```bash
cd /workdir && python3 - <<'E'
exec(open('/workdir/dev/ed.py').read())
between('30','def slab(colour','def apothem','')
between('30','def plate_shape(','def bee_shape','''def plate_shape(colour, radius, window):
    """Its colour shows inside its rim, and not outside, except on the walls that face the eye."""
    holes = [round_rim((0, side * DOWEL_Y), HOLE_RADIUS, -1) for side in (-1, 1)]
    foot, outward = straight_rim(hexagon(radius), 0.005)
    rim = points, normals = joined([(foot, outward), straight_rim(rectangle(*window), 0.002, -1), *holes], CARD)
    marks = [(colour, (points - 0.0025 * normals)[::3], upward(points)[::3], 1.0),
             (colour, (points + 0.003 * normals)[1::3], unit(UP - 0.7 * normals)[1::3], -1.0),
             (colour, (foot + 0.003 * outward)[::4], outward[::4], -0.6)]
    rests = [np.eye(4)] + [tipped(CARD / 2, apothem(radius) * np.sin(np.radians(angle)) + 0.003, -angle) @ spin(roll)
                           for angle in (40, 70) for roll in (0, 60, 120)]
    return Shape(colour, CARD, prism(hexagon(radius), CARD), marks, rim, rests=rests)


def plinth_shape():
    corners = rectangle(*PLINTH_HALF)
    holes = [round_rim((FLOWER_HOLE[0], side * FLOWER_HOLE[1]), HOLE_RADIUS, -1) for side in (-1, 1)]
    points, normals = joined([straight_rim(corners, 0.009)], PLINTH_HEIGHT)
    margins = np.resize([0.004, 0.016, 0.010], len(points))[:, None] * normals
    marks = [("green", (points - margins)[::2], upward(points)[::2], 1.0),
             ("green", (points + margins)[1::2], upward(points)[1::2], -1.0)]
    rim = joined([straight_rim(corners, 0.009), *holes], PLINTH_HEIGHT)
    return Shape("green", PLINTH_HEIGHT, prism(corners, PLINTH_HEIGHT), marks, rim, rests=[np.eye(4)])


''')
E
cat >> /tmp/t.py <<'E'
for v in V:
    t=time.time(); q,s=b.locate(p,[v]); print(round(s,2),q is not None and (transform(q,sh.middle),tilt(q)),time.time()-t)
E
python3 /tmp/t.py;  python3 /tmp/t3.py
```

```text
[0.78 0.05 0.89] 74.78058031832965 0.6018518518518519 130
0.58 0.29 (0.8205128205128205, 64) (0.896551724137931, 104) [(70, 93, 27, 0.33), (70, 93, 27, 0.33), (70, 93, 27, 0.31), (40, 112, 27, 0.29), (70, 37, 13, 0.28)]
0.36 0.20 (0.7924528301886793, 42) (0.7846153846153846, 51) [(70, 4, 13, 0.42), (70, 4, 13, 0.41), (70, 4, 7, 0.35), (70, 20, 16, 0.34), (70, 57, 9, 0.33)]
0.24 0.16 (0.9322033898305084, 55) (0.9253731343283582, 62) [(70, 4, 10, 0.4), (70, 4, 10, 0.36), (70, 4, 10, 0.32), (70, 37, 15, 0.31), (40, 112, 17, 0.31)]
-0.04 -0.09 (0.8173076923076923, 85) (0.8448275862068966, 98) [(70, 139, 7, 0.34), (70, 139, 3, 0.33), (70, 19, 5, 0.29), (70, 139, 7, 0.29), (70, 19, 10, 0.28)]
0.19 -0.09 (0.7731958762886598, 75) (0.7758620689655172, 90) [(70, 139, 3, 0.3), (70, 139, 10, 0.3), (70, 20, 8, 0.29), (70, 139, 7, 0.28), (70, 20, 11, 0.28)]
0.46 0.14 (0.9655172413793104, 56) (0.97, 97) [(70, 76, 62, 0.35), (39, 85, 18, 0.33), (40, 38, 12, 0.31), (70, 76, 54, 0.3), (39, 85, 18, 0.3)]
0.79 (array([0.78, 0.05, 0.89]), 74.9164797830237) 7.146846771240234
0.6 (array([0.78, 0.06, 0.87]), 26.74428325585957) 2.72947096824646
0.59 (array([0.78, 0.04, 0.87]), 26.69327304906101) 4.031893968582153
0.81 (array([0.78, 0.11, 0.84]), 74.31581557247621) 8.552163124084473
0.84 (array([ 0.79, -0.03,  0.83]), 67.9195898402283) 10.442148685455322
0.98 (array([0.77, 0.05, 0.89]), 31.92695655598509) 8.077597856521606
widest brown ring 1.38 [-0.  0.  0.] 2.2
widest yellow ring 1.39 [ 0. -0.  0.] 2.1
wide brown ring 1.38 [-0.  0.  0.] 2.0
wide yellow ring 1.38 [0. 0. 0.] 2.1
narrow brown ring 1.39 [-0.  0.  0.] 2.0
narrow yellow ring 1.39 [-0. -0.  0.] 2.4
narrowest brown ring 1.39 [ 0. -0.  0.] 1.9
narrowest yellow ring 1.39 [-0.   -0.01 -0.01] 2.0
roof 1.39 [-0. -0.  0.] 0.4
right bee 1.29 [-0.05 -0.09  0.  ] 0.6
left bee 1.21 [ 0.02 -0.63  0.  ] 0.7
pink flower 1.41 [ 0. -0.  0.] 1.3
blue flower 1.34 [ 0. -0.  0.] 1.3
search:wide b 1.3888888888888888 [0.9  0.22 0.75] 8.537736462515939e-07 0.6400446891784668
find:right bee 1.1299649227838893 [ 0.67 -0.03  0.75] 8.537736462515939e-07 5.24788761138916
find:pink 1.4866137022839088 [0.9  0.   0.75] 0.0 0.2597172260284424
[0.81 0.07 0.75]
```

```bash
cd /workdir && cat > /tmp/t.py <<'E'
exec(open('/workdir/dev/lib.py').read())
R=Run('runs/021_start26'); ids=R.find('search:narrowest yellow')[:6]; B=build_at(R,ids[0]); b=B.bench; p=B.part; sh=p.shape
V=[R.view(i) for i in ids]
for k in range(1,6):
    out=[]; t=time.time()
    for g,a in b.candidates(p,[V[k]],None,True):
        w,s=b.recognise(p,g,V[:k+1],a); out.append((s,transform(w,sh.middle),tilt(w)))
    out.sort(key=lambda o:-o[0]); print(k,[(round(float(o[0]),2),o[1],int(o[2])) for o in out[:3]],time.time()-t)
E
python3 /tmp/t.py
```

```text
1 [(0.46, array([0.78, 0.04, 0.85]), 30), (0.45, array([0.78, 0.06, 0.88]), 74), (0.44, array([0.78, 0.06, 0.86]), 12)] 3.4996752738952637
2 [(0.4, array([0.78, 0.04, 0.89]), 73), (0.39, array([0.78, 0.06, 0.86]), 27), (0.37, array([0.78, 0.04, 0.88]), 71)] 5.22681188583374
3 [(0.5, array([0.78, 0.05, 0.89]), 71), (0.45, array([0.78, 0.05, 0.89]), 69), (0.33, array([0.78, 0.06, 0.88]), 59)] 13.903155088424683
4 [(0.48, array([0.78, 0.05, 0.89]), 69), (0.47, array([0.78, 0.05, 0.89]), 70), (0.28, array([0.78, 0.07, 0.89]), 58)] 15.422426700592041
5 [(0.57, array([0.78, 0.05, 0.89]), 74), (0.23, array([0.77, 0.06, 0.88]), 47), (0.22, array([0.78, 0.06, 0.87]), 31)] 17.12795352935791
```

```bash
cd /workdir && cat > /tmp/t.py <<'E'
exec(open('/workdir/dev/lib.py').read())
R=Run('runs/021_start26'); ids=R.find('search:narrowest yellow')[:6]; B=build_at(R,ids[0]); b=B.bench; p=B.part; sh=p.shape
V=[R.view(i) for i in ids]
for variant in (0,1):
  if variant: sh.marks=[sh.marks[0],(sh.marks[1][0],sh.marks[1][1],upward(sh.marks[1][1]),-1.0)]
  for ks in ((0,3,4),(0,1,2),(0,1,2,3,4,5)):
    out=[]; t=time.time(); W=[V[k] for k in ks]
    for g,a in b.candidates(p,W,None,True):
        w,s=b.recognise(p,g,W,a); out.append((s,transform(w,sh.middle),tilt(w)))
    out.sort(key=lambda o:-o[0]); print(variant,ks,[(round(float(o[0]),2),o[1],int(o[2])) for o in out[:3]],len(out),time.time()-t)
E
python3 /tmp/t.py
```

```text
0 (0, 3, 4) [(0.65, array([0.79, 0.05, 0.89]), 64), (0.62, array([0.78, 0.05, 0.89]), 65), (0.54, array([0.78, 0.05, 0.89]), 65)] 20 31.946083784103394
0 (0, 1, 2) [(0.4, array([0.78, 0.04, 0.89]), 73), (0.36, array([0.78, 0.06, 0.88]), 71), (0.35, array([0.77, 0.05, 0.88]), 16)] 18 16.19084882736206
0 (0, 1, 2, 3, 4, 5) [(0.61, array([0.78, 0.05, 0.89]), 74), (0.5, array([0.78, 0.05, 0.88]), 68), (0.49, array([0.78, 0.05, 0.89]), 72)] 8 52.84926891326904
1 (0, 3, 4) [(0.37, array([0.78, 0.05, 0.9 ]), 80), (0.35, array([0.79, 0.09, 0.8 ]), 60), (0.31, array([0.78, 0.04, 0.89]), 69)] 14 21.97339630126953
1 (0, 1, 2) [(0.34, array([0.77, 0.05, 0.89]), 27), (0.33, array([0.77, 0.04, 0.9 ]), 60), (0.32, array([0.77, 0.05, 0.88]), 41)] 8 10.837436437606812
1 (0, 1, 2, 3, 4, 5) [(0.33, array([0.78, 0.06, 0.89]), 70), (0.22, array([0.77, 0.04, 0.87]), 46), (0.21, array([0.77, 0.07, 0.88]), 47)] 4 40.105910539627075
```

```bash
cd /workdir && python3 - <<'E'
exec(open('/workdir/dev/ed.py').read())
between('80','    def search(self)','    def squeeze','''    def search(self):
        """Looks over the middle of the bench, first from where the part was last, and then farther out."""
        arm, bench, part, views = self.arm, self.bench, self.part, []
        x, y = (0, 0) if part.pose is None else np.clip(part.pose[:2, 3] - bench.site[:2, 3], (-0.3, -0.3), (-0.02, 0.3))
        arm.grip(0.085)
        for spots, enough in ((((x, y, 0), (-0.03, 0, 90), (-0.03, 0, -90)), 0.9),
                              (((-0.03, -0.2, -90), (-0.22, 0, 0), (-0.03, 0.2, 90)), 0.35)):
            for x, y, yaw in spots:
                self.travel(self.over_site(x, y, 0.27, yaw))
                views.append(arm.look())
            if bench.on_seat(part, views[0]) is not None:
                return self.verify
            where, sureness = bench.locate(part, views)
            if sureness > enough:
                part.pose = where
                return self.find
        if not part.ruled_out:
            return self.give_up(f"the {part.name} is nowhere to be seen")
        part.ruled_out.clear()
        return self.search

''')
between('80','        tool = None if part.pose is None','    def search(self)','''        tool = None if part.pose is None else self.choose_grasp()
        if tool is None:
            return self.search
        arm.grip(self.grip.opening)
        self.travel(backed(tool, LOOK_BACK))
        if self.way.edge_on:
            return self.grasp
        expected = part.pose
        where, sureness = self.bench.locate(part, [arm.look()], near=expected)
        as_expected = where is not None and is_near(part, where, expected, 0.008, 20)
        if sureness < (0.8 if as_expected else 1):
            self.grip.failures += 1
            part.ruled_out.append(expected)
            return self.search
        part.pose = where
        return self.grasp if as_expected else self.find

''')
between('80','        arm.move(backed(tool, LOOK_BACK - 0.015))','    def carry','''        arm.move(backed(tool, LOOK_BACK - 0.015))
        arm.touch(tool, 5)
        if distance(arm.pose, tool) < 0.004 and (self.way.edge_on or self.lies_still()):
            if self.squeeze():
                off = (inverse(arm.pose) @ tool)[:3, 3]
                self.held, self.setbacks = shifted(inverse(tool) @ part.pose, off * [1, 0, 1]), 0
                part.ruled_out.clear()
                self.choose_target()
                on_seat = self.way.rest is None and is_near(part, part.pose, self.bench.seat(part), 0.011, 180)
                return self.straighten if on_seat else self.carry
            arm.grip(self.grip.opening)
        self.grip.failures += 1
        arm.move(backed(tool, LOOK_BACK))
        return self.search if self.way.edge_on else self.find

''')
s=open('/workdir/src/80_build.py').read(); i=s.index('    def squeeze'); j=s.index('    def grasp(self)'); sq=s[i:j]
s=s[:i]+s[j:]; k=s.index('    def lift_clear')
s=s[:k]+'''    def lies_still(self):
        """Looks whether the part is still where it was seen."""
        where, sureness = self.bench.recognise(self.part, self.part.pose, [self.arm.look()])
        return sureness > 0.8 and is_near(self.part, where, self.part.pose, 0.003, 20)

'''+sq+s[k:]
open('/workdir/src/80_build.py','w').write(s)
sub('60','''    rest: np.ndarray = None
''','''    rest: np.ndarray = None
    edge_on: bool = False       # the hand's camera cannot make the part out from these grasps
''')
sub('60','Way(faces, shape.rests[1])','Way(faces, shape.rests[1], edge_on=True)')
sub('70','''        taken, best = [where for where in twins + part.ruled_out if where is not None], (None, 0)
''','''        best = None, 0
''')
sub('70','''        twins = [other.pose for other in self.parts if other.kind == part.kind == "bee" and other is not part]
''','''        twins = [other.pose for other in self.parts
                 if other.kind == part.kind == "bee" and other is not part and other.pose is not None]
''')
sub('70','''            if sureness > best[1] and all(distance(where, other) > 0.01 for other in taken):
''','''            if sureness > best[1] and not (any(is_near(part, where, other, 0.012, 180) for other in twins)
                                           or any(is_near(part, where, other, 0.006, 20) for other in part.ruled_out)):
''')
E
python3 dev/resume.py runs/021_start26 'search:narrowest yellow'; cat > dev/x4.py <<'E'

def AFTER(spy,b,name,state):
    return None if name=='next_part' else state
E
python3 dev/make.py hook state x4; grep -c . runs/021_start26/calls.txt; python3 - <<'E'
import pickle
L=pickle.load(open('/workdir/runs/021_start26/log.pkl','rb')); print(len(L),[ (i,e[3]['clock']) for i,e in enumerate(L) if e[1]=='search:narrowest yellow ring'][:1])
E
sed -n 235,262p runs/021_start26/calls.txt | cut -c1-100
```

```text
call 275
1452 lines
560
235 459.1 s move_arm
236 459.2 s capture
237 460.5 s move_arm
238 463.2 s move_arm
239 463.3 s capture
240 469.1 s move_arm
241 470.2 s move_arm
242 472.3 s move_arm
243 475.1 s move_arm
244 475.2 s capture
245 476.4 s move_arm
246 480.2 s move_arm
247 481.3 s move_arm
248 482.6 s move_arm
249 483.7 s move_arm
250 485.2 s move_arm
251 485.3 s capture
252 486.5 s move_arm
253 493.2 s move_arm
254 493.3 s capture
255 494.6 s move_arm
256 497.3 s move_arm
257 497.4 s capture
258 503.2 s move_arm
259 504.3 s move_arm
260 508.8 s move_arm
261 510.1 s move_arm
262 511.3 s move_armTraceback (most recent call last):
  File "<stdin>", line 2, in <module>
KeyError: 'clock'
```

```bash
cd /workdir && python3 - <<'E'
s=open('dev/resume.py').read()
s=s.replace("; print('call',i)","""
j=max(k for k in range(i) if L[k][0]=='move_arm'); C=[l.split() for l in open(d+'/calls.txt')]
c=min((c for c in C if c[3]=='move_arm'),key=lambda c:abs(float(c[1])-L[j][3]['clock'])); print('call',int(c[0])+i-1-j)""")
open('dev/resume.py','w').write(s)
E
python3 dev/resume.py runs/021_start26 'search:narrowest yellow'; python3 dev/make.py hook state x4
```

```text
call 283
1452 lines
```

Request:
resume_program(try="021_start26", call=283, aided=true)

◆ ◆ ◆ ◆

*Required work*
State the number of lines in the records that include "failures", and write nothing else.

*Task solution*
2